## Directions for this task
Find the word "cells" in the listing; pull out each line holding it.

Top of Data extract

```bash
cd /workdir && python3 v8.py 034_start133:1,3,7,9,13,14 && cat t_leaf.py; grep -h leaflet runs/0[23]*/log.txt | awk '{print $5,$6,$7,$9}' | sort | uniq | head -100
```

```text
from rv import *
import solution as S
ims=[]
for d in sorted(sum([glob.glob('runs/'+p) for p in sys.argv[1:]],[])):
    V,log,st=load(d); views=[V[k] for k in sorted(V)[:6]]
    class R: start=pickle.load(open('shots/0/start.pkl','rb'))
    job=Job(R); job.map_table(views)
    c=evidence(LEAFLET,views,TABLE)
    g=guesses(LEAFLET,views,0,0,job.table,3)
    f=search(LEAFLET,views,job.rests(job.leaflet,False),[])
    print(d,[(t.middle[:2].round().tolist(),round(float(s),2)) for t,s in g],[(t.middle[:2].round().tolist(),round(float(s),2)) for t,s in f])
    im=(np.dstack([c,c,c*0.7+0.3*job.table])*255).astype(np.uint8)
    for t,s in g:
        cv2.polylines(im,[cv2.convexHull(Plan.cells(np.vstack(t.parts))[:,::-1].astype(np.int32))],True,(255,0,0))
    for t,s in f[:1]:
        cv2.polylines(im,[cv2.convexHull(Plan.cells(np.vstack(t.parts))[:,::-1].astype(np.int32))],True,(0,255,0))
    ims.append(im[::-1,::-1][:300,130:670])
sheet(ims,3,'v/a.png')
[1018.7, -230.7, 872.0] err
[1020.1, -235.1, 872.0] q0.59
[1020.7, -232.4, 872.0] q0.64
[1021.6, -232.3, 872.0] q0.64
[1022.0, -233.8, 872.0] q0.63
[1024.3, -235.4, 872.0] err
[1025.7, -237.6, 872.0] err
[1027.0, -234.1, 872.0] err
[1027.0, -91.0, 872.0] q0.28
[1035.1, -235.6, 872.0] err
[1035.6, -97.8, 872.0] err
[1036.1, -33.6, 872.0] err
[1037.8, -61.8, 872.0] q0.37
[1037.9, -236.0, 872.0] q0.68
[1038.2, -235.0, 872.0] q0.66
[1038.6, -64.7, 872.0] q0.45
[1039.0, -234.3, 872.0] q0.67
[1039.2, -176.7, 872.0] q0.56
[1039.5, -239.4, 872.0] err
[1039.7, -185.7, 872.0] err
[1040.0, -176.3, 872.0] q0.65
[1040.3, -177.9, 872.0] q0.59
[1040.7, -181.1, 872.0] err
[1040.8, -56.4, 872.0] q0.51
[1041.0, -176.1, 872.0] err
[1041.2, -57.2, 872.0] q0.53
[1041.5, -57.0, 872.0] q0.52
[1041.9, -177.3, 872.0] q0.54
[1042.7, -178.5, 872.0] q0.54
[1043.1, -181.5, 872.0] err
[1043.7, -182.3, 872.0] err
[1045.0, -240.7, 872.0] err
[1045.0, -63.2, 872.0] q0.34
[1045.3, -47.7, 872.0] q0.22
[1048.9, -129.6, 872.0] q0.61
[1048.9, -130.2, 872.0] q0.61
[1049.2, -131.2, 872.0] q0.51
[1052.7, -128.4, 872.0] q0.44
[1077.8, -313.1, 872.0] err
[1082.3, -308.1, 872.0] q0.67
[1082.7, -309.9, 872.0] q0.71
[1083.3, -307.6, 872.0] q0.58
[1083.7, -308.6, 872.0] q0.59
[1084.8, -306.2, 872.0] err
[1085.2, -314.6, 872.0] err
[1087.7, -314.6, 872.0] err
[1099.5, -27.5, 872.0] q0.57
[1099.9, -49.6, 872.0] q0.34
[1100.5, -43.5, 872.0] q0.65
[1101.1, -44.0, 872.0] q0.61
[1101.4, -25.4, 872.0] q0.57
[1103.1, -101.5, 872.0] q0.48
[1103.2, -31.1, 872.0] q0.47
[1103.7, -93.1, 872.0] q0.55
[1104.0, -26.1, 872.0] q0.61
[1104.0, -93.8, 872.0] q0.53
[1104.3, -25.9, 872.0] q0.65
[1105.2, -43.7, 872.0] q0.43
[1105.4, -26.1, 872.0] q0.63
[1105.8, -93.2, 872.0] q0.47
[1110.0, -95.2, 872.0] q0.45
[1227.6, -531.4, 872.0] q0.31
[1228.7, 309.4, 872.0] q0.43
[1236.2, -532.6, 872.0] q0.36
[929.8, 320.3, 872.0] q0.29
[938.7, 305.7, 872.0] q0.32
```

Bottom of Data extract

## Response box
        cv2.polylines(im,[cv2.convexHull(Plan.cells(np.vstack(t.parts))[:,::-1].astype(np.int32))],True,(255,0,0))
        cv2.polylines(im,[cv2.convexHull(Plan.cells(np.vstack(t.parts))[:,::-1].astype(np.int32))],True,(0,255,0))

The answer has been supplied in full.